Sarah Sentilles is a writer, teacher, critical theorist, scholar of religion, and author of many books, including Draw Your Weapons, which won the 2018 PEN Award for Creative Nonfiction. Her book, Stranger Care: A Memoir of Loving What Isn’t Ours, was published by Random House in May 2021. Her writing has appeared in The New York TimesThe New Yorker, Oprah Magazine, Ms., Religion Dispatches, Oregon ArtsWatch, and the Los Angeles Review of Books, among other publications. She’s had residencies at Hedgebrook and Yaddo. She earned a bachelor’s degree at Yale and master’s and doctoral degrees at Harvard. She is the co-founder of the Alliance of Idaho, which works to protect the human rights of immigrants by engaging in education, outreach, and advocacy at local, state, and national levels.

Comments

  1. Thank you…. for your sharing, for it’s depth and connection….
    Namaste 🙏🙏

  2. I need to read this every day. “how to write love?” That’s how.

  3. Yes. I agree with Mike. Beautifully written and beautifully touching conversation and thoughts.

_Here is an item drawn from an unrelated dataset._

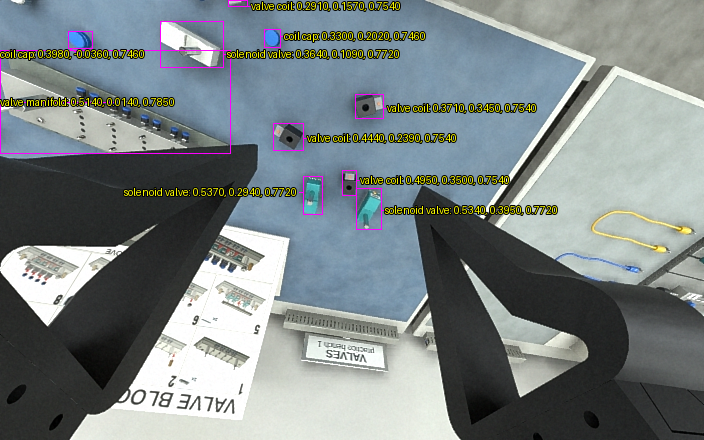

  4. I loved “re-vision” and “I might be wrong,” and many of the thoughts and sentences. Also, of course, the trees, ants, and robins. But it was the visceral response I had to the shared experience of loving and losing and observing and learning and cherishing and grieving that made tears stream down my cheeks by the end. Thank you. Blessings.

  5. Your beautiful words made me cry, as I thought about my wounded son who is dying of cancer after 3 years.
    He loves trees. You helped me feel the deep heart connection that nurtures us and reminds us to see each other with new eyes. Thank you.

  6. Wrestling with my own grief, I’ve wondered where I will be when I let myself grow beyond my losses. This interview and the ideas in Stranger Care give me hope that I can re-vision my life. Bless you for your honesty.